I downloaded my first MP3 back in 2000. I’d just gotten a new computer with a 4x CD-RW, and had big plans for my music collection. I wanted to try this Napster thing that I’d been hearing about, to see if I could find a few songs that I’d always liked but hadn’t bothered to by the CDs. I also wanted to rip songs from a few discs that I didn’t really like and sell them. Big plans.
I ditched Napster for AudioGalaxy, and my habit really took off. Not that I was one of those indiscriminate downloaders that would slurp anything and everything; I only downloaded albums that I’d heard about, stuff by bands that I kind of liked but wanted to be sure about before dropping $20 on a disc. See, up to this point I would only buy a CD if I was sure I’d like it; once in a while I’d take a chance on a new band based only on a review or advice from a friend, and that yielded some really great finds, but it also yielded a bunch of crap that took me to used CD stores a couple of times a year. Now, using AudioGalaxy, I could download an entire disc; if I liked three or more songs, I’d buy the disc. If not, I’d just keep the songs I liked and delete the rest.

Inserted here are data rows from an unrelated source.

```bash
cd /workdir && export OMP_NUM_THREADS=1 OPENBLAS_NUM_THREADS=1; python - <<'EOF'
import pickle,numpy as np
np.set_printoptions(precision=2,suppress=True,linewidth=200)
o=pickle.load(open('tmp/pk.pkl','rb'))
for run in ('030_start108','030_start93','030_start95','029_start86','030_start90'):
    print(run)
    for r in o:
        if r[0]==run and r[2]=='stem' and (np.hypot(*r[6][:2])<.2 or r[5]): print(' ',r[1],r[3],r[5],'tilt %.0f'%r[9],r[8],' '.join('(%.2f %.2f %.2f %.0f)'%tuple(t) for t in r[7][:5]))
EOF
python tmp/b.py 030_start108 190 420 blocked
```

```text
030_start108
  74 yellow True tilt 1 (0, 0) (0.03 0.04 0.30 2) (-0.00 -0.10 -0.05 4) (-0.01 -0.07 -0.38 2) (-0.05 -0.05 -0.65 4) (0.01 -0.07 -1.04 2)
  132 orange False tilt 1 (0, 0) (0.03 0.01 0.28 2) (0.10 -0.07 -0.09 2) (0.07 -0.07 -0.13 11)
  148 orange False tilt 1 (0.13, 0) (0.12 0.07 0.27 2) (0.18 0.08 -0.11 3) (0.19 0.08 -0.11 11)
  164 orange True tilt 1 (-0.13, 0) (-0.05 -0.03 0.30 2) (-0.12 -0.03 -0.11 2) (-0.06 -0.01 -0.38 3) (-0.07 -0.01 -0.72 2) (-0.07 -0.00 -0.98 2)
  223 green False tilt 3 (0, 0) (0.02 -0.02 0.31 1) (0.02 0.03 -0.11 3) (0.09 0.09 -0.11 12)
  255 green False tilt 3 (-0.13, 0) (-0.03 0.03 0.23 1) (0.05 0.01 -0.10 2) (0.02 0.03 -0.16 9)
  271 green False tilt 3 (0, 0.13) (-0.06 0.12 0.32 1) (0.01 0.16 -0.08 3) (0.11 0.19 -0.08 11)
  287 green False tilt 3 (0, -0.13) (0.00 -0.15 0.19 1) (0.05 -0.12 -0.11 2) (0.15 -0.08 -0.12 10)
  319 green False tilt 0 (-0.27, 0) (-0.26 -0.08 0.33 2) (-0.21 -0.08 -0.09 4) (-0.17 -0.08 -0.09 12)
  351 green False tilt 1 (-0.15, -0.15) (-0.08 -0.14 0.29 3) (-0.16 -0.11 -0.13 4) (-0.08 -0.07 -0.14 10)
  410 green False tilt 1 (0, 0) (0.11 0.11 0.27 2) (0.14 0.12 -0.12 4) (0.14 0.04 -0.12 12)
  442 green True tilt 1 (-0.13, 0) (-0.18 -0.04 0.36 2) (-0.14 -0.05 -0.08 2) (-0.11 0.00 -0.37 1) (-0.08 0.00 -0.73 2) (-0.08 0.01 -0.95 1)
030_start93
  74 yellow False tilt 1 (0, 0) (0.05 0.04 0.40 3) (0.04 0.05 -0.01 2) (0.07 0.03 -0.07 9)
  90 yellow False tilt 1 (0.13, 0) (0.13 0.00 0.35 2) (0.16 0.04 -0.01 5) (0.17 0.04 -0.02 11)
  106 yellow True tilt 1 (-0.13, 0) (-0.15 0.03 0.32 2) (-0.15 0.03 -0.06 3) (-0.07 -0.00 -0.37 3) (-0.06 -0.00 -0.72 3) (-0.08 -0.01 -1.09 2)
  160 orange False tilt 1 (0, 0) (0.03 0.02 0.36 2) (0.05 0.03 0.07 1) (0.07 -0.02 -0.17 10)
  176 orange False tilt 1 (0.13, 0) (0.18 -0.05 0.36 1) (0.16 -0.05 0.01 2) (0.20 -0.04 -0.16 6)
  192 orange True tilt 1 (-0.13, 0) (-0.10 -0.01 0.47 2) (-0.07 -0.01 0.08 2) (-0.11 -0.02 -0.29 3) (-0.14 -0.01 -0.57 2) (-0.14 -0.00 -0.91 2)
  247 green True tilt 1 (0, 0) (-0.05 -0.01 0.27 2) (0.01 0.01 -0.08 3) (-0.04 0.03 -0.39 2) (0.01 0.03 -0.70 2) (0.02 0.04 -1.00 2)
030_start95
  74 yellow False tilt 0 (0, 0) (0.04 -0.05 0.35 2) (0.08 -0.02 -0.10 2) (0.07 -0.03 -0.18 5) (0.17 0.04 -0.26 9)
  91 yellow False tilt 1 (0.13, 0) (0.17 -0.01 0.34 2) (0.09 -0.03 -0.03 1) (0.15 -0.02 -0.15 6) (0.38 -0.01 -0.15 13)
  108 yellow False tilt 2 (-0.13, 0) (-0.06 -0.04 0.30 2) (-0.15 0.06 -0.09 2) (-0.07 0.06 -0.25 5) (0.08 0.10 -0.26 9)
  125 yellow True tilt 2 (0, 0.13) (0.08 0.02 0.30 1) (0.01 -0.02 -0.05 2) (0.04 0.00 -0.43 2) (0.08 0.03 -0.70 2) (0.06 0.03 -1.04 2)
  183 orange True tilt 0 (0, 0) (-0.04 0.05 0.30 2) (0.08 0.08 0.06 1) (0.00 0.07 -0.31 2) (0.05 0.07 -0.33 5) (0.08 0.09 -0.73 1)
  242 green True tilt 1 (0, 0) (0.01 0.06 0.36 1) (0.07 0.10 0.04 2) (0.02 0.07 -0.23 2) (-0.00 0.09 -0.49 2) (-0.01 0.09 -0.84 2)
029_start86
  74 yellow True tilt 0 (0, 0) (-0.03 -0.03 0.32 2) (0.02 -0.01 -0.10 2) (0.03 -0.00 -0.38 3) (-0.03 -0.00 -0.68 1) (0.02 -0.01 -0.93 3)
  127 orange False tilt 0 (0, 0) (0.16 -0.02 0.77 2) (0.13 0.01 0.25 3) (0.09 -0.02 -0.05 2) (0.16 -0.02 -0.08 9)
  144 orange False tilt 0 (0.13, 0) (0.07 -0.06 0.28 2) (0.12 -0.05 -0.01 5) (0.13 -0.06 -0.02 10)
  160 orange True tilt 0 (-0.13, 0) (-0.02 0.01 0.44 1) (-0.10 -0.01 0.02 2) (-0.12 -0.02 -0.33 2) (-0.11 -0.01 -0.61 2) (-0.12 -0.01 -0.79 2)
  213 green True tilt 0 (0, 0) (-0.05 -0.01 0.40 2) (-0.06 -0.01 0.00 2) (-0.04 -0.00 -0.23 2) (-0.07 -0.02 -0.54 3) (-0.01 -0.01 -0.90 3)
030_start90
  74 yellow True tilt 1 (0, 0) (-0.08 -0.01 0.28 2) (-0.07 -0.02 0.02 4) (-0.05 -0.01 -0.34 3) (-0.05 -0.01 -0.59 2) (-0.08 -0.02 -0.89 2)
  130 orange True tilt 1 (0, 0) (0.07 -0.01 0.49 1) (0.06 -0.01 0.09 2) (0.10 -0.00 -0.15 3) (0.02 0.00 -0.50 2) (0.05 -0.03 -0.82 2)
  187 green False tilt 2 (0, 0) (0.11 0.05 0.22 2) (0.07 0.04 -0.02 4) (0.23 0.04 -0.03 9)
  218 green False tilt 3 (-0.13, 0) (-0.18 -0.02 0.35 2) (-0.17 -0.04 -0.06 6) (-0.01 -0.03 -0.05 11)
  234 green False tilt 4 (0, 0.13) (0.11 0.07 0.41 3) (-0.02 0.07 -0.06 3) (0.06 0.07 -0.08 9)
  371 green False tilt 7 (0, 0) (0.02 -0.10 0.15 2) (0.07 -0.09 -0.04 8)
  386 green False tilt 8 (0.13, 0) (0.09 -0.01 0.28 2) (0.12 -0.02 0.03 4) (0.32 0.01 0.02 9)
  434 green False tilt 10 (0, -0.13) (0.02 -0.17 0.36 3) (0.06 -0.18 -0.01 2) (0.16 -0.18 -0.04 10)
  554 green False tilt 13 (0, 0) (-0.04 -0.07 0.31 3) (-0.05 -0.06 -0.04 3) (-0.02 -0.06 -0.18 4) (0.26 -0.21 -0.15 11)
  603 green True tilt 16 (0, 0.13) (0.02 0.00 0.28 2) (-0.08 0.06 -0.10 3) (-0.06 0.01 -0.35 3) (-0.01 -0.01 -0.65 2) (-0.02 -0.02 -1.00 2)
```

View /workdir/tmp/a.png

So here it is, five years later. Both Napster and AudioGalaxy are dead. I no longer listen to the radio or watch any of the “music” channels on TV. Most of my music recommendations from blogs and a few sites offering sample MP3s, and my MP3 player has become my primary source of listening; my CDs are stacked like cordwood in shelves, never taken out of their cases. Some day I’ll sell them.

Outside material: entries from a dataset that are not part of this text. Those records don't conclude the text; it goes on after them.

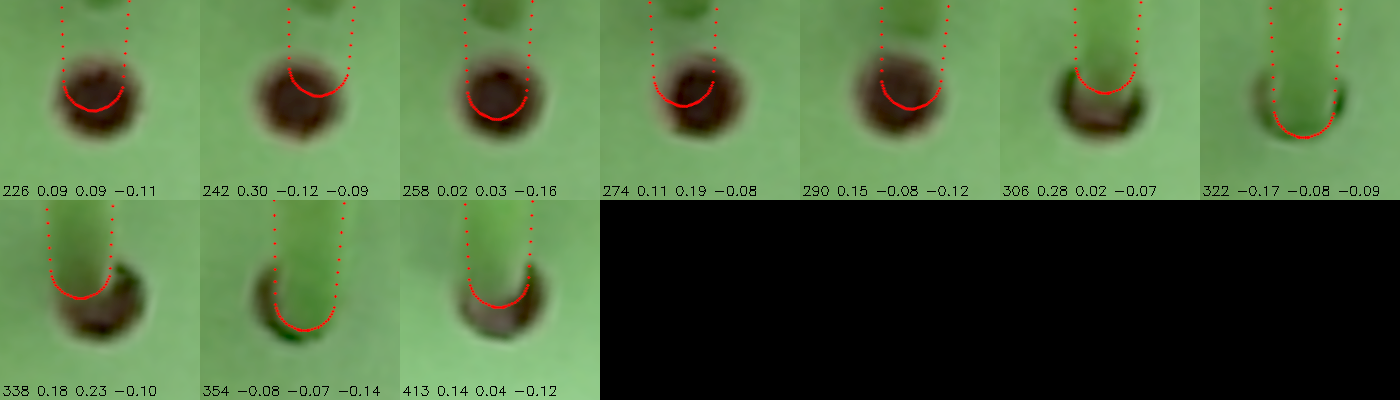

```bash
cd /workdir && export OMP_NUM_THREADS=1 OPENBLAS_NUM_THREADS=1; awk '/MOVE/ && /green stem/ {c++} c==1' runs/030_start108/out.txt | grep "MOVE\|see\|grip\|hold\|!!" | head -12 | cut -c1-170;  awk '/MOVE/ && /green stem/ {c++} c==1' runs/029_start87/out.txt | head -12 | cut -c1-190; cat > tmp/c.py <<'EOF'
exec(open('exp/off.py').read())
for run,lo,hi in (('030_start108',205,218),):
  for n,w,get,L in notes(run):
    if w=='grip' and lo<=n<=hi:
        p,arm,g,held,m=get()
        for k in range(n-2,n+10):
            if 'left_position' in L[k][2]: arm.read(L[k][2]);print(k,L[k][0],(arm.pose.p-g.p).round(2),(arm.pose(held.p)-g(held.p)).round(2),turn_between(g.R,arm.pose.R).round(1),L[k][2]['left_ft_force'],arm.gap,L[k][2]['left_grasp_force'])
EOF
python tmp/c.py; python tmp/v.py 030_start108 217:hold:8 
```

And yes, I download music using filesharing programs. I let people upload them too. Here’s how I justify it:
- Last year I bought 40 CDs. The year before that I bought over 60. That’s not many by some standards, but I know that the majority of the public doesn’t buy a CD a week. If the average CD costs $20, that means I spend $800 – $1200 a year on CDs alone. I can guarantee you that I would have bought less than half that many had I not been able to download & preview them before buying. In the last year I’d estimate that downloaded & kept maybe 100 songs using filesharing, so call that ~10 CDs worth. So I gave record labels $100 more last year because of filesharing than I would have otherwise.
- The recording industry has been screwing fans (not to mention the artists…but that’s for another post) for too long. The album format has been robbing us blind for years; how many of us stupidly bought CDs because we liked one or two songs, and when we got home discovered the rest of the disc was crap? I’ve traded or sold nearly 200 CDs since I bought my burner, and god knows how many before that. Assuming I paid $20 apiece and got $8 for it on resale, I paid more than $2,000 for the privilege of storing a CD that I only liked 1/10 of.

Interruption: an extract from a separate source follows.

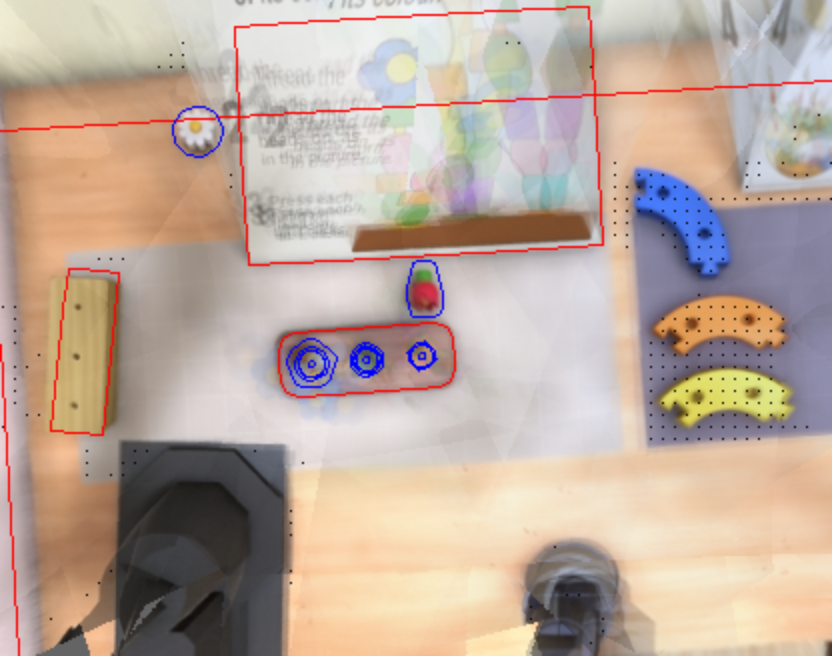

- Now that the electronic options – iTunes, eMusic, Rhapsody, etc. – are there I’m happy to use them, but so far the selection is shit unless you want the same top 40 pap you hear on conventional radio. So that’s not really an option yet either. Thus, I’m still using filesharing.
Here’s a perfect example of what I’m talking about. For 2 or 3 years I’ve been waiting for Bob Mould to release an album called Body Of Song. He’s been talking about it forever, and I’ve been waiting with baited breath as it promised a return to form after his forays into electronica with Modulate and LoudBomb. Finally, in the spring of this year the MP3s leaked a month or two ahead of the album release (Bob railed against it here and then posted feedback here). I didn’t download it from the dodgy websites, but I picked it up a few days later once it reached the filesharing networks. As you can see by this post from May I fully intended to buy the disc anyway; I just couldn’t wait to give it a listen.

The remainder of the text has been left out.